Die akute Niereninsuffizienz stellt auch weiterhin eine häufige, zunehmende und wichtige diagnostische und therapeutische Herausforderung für Kliniker dar: Die Inzidenz variiert bezüglich Definitionen und Populationen von mehr als 5000 Fällen pro einer Millionen Menschen pro Jahr für die nicht dialysepflichtige akute Niereninsuffizienz und bis zu 295 Fällen pro einer Millionen Menschen pro Jahr für die dialysepflichtige akute Niereninsuffizienz [4, 8, 13, 14, 17, 32,33,34,35,36].

Die Inzidenz bei Krankenhauspatienten beträgt 1,9 % und bei kritisch-kranken Patienten 40–50 % [4, 8, 16, 17, 22, 46].

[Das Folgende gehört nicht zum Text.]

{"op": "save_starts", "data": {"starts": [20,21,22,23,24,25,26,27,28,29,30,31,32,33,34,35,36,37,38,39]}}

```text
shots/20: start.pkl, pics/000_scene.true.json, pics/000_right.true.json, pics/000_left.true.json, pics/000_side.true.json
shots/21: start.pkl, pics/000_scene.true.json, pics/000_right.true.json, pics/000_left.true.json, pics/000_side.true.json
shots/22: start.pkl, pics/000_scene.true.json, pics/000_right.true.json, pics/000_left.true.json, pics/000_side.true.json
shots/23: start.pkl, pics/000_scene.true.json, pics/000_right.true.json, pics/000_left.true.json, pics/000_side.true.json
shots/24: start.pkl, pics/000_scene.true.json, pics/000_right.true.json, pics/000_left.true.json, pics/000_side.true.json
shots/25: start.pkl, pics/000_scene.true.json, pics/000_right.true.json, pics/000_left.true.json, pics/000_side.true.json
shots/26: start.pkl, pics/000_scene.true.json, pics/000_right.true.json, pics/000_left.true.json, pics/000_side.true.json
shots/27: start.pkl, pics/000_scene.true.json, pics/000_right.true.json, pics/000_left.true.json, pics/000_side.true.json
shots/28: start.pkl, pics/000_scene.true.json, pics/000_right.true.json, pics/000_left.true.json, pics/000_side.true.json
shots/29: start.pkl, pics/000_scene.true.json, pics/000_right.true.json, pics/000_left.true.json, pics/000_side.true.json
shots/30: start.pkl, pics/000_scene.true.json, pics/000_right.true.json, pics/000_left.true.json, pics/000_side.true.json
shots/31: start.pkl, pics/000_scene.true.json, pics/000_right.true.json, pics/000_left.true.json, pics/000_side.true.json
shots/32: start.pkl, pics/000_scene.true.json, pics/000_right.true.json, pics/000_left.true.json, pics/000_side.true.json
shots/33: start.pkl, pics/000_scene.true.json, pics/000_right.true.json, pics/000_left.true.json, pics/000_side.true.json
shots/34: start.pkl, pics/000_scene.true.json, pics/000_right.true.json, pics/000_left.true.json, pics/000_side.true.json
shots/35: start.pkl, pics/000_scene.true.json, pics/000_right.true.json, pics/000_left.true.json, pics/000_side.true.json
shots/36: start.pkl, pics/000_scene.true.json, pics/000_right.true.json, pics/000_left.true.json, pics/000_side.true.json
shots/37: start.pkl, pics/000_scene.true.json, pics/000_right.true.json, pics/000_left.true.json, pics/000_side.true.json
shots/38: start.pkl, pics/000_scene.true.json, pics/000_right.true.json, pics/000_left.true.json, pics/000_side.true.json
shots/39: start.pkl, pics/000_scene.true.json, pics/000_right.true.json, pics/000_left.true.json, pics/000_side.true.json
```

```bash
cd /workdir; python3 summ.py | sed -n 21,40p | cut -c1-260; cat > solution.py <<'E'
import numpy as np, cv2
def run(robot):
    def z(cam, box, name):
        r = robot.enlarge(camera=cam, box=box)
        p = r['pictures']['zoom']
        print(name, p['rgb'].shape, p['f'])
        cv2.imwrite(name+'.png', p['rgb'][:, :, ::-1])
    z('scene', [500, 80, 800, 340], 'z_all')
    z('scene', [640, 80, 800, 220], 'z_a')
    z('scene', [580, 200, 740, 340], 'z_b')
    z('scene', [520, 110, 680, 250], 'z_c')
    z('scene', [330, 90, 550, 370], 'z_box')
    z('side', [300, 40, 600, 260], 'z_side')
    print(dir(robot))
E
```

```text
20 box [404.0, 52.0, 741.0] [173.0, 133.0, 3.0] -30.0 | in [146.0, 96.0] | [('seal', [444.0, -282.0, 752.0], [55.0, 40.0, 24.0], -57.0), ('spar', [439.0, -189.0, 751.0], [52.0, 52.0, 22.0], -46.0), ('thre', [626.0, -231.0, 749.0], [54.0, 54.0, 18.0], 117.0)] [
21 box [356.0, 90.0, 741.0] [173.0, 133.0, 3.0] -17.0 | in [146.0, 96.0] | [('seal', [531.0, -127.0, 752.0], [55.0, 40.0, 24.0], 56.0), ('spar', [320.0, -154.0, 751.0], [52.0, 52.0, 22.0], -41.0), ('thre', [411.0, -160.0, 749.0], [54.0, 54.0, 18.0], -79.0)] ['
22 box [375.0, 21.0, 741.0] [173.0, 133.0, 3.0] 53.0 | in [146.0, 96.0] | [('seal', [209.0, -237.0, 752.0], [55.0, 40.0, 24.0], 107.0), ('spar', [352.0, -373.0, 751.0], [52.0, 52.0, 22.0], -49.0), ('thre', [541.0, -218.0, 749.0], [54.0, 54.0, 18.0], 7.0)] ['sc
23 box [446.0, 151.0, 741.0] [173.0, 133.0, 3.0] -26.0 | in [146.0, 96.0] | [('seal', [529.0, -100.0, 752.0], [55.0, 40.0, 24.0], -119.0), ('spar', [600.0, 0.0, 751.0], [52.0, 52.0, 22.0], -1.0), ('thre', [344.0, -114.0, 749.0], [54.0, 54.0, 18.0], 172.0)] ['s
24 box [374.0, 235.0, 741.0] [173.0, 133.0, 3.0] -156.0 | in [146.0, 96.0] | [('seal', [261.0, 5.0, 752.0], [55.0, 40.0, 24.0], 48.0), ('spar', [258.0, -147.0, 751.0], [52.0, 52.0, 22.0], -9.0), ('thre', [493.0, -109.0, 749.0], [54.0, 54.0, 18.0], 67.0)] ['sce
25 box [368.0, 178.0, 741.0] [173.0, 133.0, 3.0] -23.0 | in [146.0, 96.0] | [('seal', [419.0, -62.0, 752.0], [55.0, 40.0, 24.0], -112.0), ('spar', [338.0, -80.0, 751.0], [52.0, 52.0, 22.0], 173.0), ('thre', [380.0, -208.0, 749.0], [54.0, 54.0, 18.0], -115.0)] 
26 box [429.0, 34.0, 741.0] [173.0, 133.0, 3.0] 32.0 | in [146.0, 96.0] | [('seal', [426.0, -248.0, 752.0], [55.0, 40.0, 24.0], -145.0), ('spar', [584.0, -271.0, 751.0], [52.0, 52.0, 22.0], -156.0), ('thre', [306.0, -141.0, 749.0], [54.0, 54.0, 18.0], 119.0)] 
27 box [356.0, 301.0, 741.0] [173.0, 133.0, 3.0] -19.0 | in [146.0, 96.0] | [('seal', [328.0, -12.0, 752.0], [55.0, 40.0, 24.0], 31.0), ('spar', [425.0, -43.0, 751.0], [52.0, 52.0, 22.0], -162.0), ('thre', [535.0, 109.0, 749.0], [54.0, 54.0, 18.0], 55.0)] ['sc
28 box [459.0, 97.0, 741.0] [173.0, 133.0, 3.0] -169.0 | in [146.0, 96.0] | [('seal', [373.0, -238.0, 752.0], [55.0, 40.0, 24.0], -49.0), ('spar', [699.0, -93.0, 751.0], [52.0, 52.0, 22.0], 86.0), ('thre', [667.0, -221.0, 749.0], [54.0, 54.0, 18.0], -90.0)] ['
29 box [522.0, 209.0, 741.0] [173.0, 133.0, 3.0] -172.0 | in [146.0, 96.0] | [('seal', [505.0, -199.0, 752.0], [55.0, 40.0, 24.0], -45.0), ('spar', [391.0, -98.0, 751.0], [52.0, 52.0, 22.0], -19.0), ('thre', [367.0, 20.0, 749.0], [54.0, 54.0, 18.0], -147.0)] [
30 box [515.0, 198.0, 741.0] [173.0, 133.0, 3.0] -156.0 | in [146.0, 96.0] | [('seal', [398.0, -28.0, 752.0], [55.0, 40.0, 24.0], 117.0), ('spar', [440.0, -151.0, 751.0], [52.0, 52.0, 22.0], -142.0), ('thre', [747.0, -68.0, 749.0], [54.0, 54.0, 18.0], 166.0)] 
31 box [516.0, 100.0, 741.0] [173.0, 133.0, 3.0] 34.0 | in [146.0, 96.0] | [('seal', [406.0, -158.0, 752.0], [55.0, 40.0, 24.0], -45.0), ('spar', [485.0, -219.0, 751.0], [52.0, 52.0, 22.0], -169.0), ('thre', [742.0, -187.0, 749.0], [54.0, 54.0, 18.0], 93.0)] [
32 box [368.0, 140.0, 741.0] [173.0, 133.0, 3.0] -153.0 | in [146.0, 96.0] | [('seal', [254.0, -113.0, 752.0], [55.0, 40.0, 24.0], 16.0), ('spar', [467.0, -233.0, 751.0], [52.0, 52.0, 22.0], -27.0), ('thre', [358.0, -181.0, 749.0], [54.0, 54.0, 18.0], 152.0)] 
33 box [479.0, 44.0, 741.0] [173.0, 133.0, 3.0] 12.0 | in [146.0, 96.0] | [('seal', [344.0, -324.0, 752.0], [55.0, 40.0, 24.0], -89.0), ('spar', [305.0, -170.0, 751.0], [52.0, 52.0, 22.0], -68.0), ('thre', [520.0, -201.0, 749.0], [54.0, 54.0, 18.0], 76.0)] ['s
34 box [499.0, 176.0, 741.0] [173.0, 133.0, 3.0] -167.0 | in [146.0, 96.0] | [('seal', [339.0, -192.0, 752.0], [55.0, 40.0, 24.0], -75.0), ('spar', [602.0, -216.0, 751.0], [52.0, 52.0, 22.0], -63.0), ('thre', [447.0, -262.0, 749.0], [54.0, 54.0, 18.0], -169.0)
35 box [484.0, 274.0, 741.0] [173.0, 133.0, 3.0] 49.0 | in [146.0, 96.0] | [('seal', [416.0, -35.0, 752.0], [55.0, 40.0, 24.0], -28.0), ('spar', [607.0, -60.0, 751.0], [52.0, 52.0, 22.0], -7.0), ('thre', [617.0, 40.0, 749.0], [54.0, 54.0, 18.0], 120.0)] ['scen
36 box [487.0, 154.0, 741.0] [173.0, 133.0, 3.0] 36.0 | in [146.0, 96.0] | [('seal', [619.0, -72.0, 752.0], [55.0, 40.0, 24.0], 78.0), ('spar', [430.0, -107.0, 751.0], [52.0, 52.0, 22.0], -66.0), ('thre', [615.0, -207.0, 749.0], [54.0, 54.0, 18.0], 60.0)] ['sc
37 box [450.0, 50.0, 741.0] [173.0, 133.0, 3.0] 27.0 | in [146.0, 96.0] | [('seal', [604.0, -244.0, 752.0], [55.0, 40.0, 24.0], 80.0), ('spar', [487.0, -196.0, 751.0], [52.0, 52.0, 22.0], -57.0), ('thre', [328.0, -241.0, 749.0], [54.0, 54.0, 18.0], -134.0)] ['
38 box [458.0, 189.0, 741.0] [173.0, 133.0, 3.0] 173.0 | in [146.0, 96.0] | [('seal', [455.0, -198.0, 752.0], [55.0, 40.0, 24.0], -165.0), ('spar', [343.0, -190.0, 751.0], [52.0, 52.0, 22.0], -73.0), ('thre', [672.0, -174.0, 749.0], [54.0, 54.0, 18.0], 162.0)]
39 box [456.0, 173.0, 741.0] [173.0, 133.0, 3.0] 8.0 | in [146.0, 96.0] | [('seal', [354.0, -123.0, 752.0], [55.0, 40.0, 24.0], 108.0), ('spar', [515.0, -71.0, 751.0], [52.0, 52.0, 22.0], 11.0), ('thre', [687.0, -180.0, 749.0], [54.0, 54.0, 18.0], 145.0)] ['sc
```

Geographische Unterschiede haben ihren Ursprung meist in der Krankheitsursache, sodass eine prärenale Nierenschädigung aufgrund eines Volumenmangels häufiger in Entwicklungsländern bei Durchfallerkrankungen auftritt und eine schlechte Nierendurchblutung mit ihren Folgen in Industrienationen nach kardiochirurgischem Eingriff [10, 14, 18, 20, 24, 46].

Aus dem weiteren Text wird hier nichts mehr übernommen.